また、iPhoneはソフトバンクでの販売を皮切りにau、ドコモでも契約できるようになりました。iPhone人気の恩恵を受けたい大手携帯会社は、実質負担金0円など大幅な割引を行い、利用者離れを阻止しました。結果的に、大手携帯会社が「iPhoneユーザー拡大」を後押しすることとなりました。

③日本人がブランド好きで周囲と同じものを好む強い集団意識がある

日本人はブランドバッグやブランド時計が好きですよね?スマホでもブランドとなったiPhoneを欲しいと思った人は多かったと思います。

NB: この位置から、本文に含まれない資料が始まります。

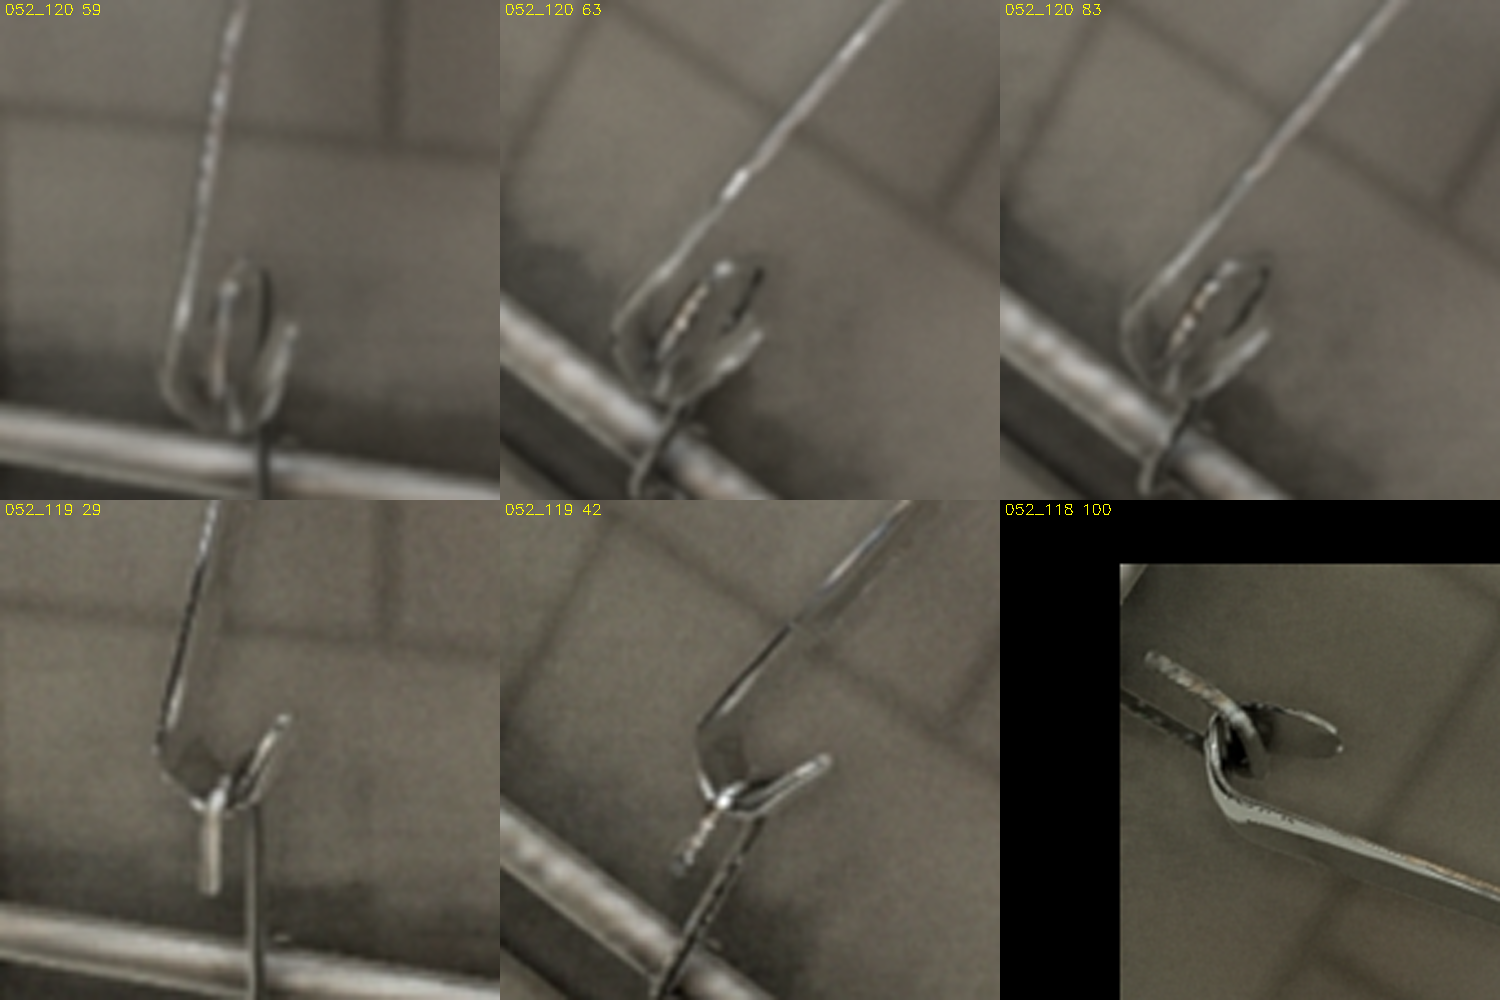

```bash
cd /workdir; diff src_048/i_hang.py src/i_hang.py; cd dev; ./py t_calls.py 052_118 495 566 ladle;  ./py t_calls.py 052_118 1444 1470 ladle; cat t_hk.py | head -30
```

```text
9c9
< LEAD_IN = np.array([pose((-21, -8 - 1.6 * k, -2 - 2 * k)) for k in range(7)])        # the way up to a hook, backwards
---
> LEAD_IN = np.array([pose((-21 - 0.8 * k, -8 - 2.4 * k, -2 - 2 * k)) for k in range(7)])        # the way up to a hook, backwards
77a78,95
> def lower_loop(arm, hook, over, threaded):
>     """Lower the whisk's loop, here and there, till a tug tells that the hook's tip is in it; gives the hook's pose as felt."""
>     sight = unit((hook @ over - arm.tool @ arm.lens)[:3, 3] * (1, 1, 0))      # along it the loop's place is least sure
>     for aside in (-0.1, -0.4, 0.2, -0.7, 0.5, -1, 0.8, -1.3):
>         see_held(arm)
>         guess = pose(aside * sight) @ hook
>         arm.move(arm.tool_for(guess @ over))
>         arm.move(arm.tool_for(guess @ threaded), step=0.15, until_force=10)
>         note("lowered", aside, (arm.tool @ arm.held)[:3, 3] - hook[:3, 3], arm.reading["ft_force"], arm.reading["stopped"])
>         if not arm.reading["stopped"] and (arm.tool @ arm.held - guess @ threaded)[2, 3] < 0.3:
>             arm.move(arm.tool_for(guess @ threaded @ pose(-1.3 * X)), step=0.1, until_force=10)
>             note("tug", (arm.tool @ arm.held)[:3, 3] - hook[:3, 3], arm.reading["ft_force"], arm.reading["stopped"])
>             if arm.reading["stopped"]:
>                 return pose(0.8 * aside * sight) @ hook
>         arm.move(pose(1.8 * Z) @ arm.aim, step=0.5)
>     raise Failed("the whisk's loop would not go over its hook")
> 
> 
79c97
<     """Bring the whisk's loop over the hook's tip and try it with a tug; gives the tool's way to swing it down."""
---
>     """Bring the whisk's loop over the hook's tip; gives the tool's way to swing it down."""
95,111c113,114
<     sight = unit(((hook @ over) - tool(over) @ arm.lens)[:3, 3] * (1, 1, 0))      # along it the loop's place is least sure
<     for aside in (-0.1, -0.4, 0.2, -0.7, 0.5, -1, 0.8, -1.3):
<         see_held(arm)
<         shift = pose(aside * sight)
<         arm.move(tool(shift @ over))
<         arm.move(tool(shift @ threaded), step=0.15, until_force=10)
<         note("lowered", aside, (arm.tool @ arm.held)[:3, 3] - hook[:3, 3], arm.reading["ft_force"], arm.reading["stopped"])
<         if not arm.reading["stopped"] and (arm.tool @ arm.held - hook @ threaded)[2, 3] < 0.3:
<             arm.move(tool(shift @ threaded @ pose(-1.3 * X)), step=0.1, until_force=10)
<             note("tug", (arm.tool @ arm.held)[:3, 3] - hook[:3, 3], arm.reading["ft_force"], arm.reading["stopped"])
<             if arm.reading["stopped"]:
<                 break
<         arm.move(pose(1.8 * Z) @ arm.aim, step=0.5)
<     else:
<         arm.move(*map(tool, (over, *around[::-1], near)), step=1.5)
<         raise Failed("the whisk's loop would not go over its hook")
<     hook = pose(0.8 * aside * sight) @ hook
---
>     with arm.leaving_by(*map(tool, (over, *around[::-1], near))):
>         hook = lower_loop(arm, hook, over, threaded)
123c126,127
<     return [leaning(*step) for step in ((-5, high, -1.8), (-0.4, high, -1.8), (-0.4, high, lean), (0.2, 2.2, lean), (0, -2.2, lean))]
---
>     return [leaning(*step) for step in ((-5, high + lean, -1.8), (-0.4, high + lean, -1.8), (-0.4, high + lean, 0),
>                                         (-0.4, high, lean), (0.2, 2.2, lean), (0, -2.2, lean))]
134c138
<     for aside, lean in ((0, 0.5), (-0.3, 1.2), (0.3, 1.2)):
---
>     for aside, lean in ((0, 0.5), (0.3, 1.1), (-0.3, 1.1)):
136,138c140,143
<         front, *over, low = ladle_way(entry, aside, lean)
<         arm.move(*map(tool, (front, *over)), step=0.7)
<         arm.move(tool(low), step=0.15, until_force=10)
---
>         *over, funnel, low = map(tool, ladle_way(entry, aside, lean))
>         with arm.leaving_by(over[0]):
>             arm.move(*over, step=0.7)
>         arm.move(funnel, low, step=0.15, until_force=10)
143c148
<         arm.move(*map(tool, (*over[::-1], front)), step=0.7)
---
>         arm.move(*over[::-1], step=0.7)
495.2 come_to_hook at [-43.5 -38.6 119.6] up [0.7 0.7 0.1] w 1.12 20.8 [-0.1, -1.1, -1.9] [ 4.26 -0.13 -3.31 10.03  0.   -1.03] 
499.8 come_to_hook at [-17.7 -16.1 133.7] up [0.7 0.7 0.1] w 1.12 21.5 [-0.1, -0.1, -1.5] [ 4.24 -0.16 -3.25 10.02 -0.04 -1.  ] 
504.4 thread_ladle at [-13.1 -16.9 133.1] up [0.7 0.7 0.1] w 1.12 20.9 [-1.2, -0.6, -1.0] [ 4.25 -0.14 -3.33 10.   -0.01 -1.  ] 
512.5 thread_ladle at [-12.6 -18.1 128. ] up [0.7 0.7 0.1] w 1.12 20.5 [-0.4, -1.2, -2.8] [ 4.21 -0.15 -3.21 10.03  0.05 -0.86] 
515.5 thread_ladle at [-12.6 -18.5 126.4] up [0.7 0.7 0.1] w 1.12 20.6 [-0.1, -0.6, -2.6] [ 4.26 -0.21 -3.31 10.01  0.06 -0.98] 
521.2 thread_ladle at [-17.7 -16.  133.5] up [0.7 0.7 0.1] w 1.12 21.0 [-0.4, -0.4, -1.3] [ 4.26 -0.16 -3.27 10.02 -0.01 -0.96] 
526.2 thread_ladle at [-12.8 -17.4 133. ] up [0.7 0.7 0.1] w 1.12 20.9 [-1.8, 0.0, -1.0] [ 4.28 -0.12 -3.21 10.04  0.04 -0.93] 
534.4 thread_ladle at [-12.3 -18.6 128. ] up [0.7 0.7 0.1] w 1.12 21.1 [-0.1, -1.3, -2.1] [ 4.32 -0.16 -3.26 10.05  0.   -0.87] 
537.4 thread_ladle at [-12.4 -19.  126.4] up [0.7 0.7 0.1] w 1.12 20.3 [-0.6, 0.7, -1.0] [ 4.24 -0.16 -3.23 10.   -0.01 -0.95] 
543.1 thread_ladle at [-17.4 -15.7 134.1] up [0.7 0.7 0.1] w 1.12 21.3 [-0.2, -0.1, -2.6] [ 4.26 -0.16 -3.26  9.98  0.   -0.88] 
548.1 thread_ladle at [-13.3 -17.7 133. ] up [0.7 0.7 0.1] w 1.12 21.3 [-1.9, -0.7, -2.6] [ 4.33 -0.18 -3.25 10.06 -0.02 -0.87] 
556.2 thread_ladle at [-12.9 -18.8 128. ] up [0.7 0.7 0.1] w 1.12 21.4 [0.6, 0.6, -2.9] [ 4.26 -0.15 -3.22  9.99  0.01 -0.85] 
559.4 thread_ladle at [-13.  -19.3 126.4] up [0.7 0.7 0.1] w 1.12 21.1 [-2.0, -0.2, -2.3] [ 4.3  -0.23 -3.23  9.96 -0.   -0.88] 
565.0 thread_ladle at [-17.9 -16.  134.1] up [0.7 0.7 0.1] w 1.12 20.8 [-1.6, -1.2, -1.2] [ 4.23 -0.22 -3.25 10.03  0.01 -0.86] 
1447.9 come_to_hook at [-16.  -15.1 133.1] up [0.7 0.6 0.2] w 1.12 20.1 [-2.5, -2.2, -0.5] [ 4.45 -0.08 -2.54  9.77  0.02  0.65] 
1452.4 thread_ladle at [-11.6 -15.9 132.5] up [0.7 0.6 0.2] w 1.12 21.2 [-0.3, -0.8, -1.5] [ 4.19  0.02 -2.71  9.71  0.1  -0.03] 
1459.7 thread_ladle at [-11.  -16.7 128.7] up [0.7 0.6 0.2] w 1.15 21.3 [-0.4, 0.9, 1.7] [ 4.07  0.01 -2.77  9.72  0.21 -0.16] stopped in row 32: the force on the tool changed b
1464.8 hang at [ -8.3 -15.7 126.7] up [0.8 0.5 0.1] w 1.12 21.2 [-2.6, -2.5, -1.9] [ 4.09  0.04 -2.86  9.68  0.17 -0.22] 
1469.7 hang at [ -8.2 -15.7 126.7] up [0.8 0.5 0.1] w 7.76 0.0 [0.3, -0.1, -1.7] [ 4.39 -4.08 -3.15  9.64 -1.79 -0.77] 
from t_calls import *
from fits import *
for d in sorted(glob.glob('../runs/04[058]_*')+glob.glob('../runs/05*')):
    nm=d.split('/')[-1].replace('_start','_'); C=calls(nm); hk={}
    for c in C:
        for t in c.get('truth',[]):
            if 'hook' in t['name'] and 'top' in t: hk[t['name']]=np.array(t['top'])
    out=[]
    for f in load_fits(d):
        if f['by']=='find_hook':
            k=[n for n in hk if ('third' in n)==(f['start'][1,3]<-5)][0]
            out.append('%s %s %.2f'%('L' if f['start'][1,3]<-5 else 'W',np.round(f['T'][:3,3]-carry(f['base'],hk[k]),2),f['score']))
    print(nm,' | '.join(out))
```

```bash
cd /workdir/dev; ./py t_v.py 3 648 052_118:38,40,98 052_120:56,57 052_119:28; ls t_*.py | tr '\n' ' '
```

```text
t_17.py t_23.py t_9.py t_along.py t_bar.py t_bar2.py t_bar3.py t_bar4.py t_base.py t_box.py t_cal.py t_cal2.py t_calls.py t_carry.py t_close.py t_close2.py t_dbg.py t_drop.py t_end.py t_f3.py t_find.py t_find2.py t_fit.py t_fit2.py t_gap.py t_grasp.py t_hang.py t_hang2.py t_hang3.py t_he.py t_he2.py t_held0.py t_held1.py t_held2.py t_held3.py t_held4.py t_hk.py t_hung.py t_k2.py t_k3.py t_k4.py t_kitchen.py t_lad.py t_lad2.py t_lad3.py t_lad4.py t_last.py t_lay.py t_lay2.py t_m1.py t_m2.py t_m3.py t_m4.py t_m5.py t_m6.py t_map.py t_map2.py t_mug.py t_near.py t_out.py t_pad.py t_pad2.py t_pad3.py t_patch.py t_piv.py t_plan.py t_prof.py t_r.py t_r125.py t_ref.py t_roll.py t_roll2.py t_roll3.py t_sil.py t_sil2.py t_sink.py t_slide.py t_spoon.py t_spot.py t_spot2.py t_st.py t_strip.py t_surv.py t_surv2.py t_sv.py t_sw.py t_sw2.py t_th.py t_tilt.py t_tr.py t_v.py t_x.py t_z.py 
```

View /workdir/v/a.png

さらに、友達が持っているものと同じものを欲しがる傾向がiPhone人気に影響していると思います。つまり日本人特有の「周囲と同じものを好む強い集団意識」です。iPhoneを持つ周囲の人が増えたことに影響を受け、「自らもiPhoneを契約した」という人も多くいたと考えられます。

④Appleがキャリアに対して大きな価格交渉力を持った

以上の3つ条件が揃ったので、iPhoneはソフトバンクの販売努力もあり日本で大人気になりました。

auやドコモも、ソフトバンクとの競争に負けないためにも「iPhoneを取り扱いたい」と臨んだはずです。その結果、「Appleは大手キャリアに対して大きな発言力を持つに至った」と考えられます。

⑤iPhone販売が優先された結果、リーズナブルであるAndroid端末が知られていない

Appleが大手携帯キャリアに対して大きな交渉力を持っているのかどうか、実際のところは分かりません。

しかし、大手携帯キャリア3社全てでiPhoneが取り扱われていることや、最新機種の大幅な割引があることなどは皆さんもご存知でしょう。iPhoneが他のメーカーの製品より優遇されている印象を受けてます。

iPhone以外のリーズナブルな製品よりも、iPhoneを多く販売するように大手携帯キャリアは努力してきました。その結果、日本では、世界的な常識とは違う傾向になったと考えられます。

つまり、世界ではリーズナブルなAndroid製品が最も売れている一方で、日本では最も高いiPhoneが最も売れているのです。

まとめ:日本の携帯市場は昔も今もガラパゴス

いかがだったでしょうか?

端末自体の秀逸性はもちろんですが、その他の様々な要素が絡み合って、日本ではiPhoneが約7割にも及ぶ高いシェアを獲得してきたのです。

日本でiPhoneが人気なのは周知の事実ですが、それが世界から見ると特殊なケースである点は意外に感じた方も多いと思います。

かつての日本の携帯端末はその特殊性からガラケー(ガラパゴスケータイ)と揶揄されていましたが、現在の日本のスマホ市場もある意味ガラパゴスと言えるかもしれません。